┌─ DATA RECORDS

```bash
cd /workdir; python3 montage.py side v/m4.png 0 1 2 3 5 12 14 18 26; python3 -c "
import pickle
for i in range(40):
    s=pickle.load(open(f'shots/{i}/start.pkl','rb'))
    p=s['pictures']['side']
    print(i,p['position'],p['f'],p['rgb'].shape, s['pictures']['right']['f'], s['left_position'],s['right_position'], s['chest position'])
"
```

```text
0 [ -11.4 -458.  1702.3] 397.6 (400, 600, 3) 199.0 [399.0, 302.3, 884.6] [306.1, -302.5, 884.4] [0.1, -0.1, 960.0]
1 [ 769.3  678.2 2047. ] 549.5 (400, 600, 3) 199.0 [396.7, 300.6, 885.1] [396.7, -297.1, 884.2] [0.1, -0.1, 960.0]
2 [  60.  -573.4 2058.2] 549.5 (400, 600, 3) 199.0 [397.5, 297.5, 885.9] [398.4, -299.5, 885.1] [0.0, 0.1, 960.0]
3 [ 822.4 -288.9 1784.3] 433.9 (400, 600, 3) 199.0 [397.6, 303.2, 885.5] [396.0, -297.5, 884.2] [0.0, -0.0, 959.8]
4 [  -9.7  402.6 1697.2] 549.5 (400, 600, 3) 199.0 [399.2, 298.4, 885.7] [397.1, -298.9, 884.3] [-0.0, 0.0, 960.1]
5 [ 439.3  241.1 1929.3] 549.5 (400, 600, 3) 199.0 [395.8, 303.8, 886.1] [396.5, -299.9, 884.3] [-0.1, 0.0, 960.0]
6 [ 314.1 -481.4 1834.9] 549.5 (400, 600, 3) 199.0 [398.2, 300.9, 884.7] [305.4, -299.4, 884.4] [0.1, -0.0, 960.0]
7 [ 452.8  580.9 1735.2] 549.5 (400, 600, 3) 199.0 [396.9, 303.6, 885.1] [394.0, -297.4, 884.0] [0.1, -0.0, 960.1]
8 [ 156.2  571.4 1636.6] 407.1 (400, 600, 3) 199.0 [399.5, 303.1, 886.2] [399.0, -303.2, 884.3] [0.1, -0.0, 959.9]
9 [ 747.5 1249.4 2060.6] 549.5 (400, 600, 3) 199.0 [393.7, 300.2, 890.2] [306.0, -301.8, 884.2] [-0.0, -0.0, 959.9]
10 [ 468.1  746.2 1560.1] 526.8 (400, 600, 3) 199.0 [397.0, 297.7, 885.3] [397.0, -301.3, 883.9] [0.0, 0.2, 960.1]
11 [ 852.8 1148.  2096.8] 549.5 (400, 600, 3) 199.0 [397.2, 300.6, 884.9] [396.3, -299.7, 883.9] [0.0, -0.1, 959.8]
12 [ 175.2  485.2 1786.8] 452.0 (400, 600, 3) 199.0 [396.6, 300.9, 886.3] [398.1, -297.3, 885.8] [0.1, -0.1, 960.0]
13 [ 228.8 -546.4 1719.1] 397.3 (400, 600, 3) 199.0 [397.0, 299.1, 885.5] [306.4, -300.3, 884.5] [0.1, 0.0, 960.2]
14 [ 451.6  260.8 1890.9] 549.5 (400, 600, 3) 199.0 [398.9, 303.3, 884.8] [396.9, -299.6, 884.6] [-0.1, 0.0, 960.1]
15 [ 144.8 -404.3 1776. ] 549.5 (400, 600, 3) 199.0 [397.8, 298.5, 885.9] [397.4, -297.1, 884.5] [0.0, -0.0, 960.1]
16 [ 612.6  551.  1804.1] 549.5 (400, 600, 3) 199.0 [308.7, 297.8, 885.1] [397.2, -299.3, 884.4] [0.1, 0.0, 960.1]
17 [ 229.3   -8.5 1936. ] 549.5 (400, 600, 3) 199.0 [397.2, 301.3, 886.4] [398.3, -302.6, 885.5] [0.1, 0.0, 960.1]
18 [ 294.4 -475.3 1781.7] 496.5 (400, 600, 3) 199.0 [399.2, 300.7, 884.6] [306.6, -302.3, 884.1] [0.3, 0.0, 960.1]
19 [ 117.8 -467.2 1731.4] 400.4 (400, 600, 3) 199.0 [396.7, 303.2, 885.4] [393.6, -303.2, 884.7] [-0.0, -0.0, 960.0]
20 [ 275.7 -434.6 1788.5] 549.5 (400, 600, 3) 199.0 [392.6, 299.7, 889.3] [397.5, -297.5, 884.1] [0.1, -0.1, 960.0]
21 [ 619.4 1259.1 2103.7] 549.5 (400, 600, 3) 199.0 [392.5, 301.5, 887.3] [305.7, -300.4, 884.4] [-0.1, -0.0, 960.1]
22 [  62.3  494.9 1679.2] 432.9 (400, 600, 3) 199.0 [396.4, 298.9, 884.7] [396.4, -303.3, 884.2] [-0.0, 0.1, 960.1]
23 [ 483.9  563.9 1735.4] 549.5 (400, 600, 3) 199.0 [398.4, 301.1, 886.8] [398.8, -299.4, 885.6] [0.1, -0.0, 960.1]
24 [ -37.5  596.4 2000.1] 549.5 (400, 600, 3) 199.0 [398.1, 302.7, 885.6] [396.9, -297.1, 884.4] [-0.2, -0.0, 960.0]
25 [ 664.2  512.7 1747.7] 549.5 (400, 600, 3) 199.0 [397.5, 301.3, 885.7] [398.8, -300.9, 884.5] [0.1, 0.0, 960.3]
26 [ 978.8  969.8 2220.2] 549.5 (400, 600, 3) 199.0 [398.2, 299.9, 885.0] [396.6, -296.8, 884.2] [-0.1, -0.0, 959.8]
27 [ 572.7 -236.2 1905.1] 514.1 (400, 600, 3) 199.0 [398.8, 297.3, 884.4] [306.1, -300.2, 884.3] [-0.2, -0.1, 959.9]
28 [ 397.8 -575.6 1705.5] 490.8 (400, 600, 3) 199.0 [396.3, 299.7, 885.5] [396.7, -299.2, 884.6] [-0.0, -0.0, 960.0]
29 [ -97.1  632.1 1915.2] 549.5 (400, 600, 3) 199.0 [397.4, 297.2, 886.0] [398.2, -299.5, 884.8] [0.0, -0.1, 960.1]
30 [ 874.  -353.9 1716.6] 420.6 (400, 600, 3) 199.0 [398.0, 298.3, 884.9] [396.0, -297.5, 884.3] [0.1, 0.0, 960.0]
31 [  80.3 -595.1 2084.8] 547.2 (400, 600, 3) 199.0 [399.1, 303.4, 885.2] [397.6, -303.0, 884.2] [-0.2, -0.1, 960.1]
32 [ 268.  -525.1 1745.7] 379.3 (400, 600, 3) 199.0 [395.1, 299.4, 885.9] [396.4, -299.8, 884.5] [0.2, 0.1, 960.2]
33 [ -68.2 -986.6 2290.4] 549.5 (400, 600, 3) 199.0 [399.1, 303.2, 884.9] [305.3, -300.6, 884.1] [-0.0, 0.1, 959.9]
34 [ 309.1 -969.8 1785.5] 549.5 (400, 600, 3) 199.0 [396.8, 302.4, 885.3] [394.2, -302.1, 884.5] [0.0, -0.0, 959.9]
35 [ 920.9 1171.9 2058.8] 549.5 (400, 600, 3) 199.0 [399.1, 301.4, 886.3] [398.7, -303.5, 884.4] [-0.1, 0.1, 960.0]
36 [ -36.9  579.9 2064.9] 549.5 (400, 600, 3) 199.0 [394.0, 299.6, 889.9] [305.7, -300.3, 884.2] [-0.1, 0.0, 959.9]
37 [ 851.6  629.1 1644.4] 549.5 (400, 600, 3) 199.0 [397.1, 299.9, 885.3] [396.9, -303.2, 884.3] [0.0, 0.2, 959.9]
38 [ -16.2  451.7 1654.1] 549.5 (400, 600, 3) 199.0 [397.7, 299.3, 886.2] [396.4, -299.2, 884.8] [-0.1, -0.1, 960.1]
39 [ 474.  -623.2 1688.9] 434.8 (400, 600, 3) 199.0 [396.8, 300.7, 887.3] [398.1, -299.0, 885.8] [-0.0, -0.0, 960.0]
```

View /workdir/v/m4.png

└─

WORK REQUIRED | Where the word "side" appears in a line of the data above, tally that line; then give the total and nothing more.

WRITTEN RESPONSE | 2